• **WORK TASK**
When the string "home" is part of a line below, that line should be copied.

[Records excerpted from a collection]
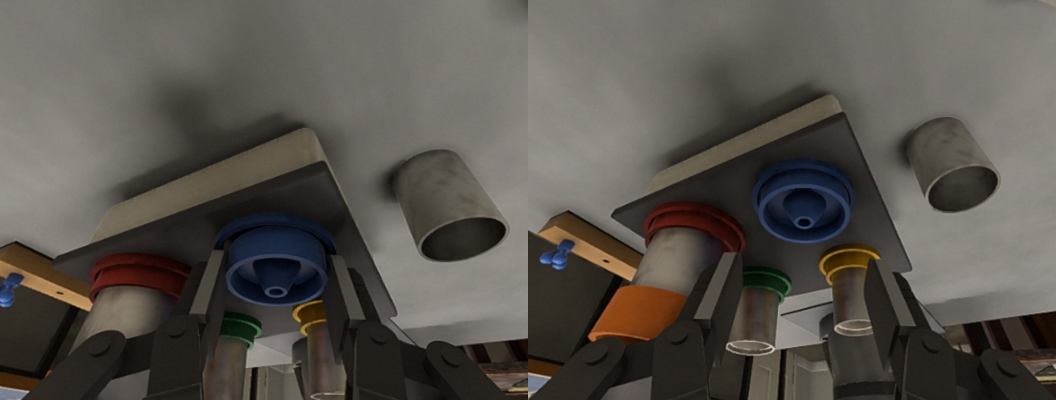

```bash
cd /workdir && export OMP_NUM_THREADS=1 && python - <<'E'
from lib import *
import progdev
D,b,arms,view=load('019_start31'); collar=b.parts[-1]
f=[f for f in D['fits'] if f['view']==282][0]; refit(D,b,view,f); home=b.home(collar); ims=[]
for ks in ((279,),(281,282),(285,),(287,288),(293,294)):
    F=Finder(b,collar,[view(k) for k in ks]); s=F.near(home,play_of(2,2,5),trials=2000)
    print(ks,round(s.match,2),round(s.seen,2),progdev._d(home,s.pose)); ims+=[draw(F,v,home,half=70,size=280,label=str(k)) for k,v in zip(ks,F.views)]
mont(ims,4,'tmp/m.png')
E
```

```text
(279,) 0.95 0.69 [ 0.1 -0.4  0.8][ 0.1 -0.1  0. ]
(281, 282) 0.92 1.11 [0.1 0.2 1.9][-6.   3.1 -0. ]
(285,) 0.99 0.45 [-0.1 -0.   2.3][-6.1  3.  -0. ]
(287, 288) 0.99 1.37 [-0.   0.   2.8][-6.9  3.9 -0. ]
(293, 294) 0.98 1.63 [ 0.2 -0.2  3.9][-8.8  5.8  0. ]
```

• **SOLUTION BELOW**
f=[f for f in D['fits'] if f['view']==282][0]; refit(D,b,view,f); home=b.home(collar); ims=[]
    F=Finder(b,collar,[view(k) for k in ks]); s=F.near(home,play_of(2,2,5),trials=2000)
    print(ks,round(s.match,2),round(s.seen,2),progdev._d(home,s.pose)); ims+=[draw(F,v,home,half=70,size=280,label=str(k)) for k,v in zip(ks,F.views)]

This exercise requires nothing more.